By Tim Penfold
It’s only two games into the season, but Bradford City are showing symptoms of their major problem from last season – putting the ball in the net. Two games, two dominant performances, but nothing to show for it is causing some concern.
Last season there were two reasons for a lack of goals. One was that City, in part due to Phil Parkinson’s more defensive style of play, didn’t create a huge amount of chances – around 10.5 shots per game, which put them firmly in the middle of the division. The quality of chances created also wasn’t fantastic for a promotion-chasing side – the Experimental 3-6-1 analytics blog gave City an “expected goals” rating of 1.3 goals per game, again firmly in the middle of the division.
This defensive style did have some major benefits though – only Burton Albion conceded fewer shots per game than City, and only four teams – one of them, remarkably, being Colin Doyle’s Blackpool – faced more shots per goal conceded. This was the main strength of Phil Parkinson’s teams, and from the evidence so far it looks like this defensive strength, despite a major injury crisis, remains.

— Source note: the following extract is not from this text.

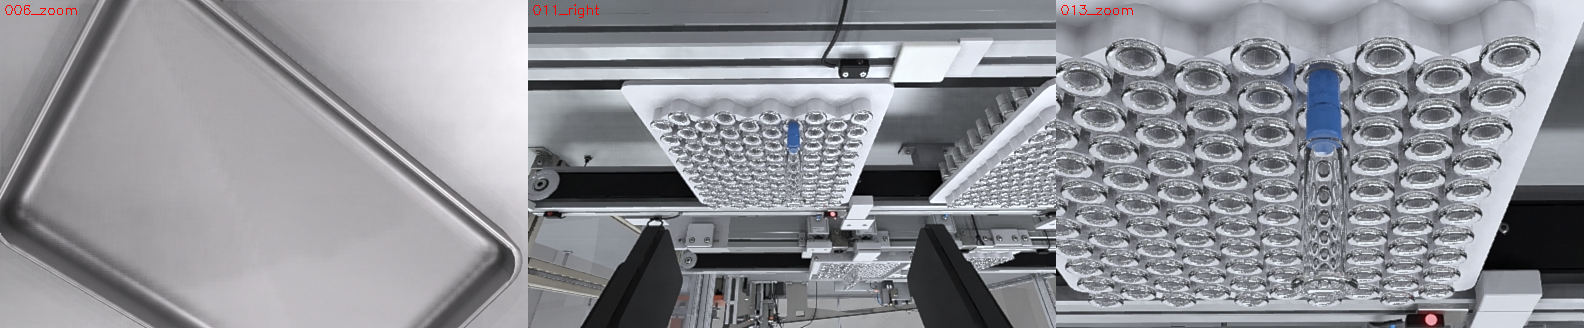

Stuart McCall’s arrival as manager has heralded a new, more expansive style with more of the midfield committing forwards and creating, and in the two games so far City have both dominated territory and taken a total of 39 shots on goal. It’s good to watch, and the players seem to be enjoying the style, but it isn’t being any more productive going forward than last season. As a result, attention has turned to the other reason for not scoring – taking chances.
This was a problem last season as well – City scored a goal once every 9 shots, the 16th best record in the division. This compares with Millwall and Wigan, who had the best record, scoring once every 6 shots. Going back to the expected goals rating mentioned earlier, City were projected to score 60 goals from the chances created. They scored 55, and those 5 goals could’ve been the difference between automatic promotion and a playoff place.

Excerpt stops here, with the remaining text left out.